Critical Care Ultrasonography Differentiates ARDS, Pulmonary Edema, and Other Causes in the Early Course of Acute Hypoxemic Respiratory Failure.
Chest. 2015 Oct 1;148(4):912-8.
Sekiguchi H, Schenck LA, Horie R, Suzuki J, Lee EH, McMenomy BP, Chen TE, Lekah A, Mankad SV, Gajic O.
2015年11月18日
かわうそ:みなさんがお好きな(?)肺エコーです。
ここに来て教えていただいたおかげで、私も気胸では何とか使えるようになりました。
この論文は、急性の低酸素性の呼吸不全で救急外来に来られた方の鑑別を超音波でやろうというものです。

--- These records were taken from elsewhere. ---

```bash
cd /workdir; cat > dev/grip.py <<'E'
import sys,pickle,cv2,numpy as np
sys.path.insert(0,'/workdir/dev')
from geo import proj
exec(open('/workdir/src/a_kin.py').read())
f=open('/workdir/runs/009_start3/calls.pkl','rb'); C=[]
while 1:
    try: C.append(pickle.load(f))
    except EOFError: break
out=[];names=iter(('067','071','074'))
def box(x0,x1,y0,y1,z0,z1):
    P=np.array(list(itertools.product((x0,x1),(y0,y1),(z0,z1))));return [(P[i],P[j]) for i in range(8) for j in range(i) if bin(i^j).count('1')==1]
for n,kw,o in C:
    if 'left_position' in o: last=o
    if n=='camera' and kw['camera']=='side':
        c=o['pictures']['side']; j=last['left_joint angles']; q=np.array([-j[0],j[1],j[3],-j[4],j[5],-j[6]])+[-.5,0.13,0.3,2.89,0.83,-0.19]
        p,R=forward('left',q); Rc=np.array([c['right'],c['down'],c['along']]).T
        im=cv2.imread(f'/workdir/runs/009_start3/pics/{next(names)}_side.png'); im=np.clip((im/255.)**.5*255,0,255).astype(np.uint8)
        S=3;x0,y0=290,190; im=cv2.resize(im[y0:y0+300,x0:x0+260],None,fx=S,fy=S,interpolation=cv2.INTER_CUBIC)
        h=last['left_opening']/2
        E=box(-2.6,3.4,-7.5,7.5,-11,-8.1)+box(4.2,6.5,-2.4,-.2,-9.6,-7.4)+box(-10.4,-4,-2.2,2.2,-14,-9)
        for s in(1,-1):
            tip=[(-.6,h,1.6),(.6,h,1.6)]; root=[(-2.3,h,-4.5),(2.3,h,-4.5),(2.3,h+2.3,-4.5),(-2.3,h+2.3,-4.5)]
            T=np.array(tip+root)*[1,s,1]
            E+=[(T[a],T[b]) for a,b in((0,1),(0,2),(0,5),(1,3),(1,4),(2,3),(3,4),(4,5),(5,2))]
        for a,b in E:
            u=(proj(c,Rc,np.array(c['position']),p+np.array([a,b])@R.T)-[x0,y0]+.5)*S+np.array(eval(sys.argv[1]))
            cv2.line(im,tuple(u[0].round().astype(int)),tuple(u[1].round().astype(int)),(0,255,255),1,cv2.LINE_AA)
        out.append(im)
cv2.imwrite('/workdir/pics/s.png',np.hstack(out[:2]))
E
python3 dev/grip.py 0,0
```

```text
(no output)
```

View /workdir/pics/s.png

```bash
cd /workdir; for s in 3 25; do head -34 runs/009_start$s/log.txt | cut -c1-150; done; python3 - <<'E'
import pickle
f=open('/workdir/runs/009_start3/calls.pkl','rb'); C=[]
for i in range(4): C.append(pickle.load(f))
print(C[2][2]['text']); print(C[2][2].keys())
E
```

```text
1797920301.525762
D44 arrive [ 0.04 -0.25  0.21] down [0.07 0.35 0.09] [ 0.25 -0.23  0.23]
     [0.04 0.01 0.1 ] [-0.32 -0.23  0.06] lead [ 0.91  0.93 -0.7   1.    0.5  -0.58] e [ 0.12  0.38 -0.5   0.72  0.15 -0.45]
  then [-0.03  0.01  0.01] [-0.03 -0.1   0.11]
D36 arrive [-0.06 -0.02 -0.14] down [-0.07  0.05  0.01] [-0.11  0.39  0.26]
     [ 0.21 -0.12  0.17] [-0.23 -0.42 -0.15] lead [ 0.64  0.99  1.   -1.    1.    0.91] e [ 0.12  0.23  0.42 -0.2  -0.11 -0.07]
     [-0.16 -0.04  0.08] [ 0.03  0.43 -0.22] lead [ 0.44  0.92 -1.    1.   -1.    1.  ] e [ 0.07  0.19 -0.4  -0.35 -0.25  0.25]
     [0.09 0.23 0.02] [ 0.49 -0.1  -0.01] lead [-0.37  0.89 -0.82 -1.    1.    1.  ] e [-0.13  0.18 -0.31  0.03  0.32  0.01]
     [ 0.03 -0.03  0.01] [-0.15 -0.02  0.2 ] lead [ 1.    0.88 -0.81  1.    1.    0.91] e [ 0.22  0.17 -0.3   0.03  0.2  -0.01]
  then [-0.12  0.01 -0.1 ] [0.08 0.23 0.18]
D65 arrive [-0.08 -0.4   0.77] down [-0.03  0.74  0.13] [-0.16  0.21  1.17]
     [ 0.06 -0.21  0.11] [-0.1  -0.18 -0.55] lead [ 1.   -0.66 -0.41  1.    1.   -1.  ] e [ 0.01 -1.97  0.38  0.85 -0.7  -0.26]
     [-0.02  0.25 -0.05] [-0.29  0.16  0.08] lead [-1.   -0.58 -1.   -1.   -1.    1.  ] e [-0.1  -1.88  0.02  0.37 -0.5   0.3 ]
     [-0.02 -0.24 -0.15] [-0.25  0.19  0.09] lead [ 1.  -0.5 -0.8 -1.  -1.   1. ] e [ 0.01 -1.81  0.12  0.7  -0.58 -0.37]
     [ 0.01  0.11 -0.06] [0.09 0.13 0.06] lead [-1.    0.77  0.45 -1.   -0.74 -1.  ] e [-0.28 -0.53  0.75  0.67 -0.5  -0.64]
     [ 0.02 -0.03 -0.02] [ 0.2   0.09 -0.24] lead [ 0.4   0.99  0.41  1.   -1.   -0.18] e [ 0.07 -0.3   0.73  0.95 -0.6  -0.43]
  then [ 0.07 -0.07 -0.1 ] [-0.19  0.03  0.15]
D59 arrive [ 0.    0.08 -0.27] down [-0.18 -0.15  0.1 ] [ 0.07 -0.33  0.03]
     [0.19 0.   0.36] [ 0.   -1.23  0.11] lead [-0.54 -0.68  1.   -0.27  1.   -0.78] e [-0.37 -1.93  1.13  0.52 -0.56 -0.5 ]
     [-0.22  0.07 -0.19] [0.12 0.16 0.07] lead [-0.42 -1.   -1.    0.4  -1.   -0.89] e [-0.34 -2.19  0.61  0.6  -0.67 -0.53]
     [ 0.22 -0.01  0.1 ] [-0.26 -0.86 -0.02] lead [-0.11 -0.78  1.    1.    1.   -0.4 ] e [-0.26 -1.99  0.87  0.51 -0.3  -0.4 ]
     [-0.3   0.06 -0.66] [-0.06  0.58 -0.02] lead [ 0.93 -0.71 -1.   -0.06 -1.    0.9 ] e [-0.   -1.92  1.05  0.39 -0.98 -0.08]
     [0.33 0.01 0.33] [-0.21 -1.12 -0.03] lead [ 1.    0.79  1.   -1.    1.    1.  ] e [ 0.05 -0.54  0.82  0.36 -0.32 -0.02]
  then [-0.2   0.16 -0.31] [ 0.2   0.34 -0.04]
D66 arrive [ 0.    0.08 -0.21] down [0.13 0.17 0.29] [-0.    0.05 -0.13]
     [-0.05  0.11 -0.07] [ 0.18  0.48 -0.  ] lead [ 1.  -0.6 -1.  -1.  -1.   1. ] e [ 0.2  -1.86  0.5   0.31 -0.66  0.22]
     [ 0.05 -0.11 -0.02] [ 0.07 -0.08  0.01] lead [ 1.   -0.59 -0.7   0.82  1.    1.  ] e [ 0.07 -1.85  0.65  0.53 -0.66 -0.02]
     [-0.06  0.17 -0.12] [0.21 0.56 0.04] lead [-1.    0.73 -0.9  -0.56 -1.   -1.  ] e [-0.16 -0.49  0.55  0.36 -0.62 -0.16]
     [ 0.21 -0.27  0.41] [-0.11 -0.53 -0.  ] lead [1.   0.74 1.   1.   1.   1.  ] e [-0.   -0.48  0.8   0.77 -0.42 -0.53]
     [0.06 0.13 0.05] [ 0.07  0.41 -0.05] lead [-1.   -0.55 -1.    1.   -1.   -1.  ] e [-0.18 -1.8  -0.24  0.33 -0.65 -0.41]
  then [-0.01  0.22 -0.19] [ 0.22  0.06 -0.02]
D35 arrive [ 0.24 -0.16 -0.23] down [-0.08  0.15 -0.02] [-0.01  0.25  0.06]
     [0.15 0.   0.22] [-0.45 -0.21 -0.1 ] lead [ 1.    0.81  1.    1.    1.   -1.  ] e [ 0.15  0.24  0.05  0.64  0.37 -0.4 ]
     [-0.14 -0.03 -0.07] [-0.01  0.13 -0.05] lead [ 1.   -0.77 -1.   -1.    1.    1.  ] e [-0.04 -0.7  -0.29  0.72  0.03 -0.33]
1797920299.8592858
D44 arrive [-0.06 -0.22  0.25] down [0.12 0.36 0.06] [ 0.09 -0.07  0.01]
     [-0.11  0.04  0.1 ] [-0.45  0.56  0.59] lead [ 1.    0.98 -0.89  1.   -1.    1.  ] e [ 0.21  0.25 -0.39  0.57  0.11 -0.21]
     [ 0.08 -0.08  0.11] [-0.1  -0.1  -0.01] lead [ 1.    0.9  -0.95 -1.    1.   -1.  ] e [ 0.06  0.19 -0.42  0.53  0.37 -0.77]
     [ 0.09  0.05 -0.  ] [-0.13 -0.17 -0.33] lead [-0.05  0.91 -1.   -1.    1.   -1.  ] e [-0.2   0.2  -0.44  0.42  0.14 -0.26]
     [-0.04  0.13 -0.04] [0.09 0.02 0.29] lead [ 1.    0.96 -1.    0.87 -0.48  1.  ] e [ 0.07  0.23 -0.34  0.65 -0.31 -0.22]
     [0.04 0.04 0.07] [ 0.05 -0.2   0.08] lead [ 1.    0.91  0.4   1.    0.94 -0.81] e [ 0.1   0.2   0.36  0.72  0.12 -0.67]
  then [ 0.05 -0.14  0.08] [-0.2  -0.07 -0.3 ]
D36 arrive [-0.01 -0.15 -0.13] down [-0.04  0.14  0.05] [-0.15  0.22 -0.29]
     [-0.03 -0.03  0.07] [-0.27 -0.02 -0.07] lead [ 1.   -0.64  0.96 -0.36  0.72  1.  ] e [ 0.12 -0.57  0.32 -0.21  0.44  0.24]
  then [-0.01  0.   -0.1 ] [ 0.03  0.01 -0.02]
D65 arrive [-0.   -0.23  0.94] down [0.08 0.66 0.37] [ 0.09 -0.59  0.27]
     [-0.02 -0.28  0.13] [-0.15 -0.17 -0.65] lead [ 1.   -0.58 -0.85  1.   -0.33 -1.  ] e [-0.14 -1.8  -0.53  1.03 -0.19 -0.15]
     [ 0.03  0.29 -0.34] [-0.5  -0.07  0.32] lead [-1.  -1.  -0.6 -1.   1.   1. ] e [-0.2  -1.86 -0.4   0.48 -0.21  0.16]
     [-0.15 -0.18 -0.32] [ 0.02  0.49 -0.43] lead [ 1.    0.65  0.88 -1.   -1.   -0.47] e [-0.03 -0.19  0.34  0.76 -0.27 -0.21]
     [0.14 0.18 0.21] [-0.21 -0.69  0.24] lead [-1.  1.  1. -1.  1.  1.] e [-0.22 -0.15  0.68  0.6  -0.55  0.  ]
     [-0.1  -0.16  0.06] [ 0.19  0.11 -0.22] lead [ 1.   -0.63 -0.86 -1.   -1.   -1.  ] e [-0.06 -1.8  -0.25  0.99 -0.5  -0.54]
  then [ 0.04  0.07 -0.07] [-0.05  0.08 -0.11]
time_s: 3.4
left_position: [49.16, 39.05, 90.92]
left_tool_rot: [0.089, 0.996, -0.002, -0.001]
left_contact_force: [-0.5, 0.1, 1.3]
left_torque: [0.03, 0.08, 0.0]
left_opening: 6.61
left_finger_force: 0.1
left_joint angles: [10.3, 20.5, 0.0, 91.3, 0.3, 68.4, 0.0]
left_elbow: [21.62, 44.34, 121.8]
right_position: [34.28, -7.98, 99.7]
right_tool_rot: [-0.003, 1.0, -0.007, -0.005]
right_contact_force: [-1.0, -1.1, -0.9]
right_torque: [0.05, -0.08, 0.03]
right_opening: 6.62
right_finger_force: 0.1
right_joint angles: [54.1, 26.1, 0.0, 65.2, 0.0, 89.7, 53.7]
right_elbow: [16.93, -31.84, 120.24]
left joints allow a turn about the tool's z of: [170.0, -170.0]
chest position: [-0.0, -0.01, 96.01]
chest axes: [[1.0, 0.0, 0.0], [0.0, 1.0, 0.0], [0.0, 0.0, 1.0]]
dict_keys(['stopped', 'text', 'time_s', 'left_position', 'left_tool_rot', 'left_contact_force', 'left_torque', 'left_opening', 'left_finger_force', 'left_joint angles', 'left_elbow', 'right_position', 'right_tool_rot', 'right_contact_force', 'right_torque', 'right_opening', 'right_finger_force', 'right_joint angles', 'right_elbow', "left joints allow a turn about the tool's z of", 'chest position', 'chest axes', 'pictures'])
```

心不全とARDSとそれ以外の疾患を分けるために必要なエコーの所見は?というものを調べたものです。
134人というのでけっこう大量の症例を集めています。
イントロに入ります。
まず、急性低酸素性呼吸不全(AHRF)の原因として、いろいろなものがあげられています。ALSのような肺に問題のないものもありますし、窒息のような気道閉塞もありますし、心不全やARDSのような心原性以外のpulmonary edemaがあります。血管系もあります。肺塞栓とかですよね。
これらを救急外来でエコーで簡便に鑑別できれば、診療上有用であろうという前提で始まっています。
方法に入ります。
血ガスが重要になりますよね。P/F ratio<300でAHRFを決めていますし。だから、血ガスと心エコーの間隔を6時間以内ときっちりと決めています。
一人に対して、左右4箇所ずつ、計8箇所で肺エコーをやっています。なかなか味のある絵が載っていますよね。後で出てきますが、結局いろいろ見た中で、B lineだけが有用であったとのことです。B lineっていうのは、私はよくわかっていないのですが。気胸しかまだわからないので。
かば:B lineっていうのは、縦にラインがでるやつですよね。間質性病変や肺胞性病変の存在を見ているはずです。
かわうそ:その他、胸水を見たりしていますし、普通の心エコーもやっています。左室の収縮能だとか、拡張能とか。下大静脈も評価しています。ここにはあまり詳しく書いていないんです。アペンディックスに載せてあるようですが、手に入れていません。
さらに、これらを10分以内に行うとしています。かっこいいですね。
結果です。9ヶ月で241人の患者がICUに入りました。AHRFの定義を満たしたのが134人ということになっています。
かば:すごいなあ。
かわうそ:Table 1は患者背景ですね。44%が心原性、31%がARDS、残りの25%が様々な疾患ということになっています。ちなみに、心不全とARDSの両方の要素を持つ人は、心不全に含まれています。
診断については、別々のDrが診断して、一応似たようなものになったとのことです(kバリュー=0.77)。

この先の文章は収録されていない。